We have family (my DH brother) who acts like that, probably worse. It really crushes my Dh and DD, they used to be very close to his brother. I stopped investing time and energy into that relationship, it just makes us all feel worse to expend energy uselessly trying to keep in touch with folks who make it plain that they don't have the "time" for us. Its better for us to give time and energy to family and friends who show us love and respect.
 
slo - that just stinks! This is about way more than a thank you! I agree that not saying thank you is hurtful. You don't kow if they got the gift! It's obvious that you aren't expecting a formal card - just a quick call to say I got the gift and my child really enjoyed it! The constant lack of contact is very hurtful. I don't think church is an excuse. We are all busy!!

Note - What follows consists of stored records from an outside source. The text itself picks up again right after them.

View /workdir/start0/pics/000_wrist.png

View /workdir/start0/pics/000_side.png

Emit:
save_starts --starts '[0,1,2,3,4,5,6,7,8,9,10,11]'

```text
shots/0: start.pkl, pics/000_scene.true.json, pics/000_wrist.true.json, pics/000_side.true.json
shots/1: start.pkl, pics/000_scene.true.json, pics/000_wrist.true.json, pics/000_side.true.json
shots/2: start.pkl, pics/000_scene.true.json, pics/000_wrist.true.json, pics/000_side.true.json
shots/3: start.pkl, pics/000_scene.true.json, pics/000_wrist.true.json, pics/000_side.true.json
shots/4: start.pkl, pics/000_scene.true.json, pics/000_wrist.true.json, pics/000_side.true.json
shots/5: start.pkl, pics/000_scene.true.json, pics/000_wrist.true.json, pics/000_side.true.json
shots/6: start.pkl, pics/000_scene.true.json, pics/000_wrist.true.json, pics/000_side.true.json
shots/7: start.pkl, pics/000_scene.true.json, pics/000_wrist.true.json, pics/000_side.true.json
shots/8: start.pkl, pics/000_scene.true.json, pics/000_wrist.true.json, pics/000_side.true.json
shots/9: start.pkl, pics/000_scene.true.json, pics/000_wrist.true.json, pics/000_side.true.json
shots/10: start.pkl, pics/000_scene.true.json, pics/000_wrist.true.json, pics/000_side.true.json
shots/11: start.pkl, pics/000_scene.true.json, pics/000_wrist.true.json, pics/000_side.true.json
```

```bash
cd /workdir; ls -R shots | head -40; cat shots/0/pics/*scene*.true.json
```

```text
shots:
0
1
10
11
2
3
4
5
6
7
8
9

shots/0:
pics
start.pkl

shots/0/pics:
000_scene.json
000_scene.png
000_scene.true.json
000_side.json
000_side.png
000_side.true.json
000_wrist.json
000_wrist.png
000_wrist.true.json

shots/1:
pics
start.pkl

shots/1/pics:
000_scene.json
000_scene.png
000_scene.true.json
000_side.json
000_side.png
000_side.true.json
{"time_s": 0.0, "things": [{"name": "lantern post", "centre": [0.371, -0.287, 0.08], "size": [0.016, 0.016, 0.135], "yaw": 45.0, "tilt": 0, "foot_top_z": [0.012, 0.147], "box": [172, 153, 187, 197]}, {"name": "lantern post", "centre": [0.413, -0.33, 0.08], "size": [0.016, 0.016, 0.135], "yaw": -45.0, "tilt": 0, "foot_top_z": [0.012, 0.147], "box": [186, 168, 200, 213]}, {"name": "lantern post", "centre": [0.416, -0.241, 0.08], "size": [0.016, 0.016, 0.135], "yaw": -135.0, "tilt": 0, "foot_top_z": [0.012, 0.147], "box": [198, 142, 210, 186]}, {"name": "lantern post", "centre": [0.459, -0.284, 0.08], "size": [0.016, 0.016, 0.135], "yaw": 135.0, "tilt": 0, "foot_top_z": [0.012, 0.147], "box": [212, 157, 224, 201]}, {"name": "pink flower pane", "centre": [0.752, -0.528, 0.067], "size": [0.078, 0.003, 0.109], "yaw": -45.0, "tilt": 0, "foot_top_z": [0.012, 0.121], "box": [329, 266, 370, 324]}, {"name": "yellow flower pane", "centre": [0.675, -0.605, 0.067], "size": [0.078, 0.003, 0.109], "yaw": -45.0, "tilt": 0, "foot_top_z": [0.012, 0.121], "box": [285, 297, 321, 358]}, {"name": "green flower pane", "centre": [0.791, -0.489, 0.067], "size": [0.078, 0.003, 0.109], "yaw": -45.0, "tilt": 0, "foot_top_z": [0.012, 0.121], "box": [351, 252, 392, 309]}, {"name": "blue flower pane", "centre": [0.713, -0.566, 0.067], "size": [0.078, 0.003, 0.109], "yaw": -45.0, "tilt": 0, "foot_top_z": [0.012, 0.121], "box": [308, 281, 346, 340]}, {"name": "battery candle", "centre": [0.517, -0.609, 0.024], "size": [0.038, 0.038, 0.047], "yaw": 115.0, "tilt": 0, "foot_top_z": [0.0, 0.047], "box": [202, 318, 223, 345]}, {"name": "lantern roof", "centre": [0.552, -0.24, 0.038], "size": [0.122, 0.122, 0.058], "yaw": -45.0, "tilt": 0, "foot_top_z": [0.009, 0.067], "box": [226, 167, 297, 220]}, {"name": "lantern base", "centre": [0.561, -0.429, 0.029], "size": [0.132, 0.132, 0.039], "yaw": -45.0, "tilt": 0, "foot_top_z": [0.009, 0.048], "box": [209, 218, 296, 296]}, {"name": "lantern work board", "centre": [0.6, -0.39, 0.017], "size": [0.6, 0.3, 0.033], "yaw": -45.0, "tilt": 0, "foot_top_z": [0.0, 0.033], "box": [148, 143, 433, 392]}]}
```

I think what you have to do is change your expectations! You care about this man & value his friendship. He is your child's godfather. If he calls again with the "big apology" tell him directly that the lack of contact hurts you - then be done! No lecture, no discussion - just you hurt me and then don't expect anything else. If he changes then great! If not, you can update him periodically on your life to maintain the contact, but not go beyond that.

you are a great person & a great friend! If he doesn't value what you have to give it is his loss!! You can just call me girl 'cuz I know you ROCK!!!!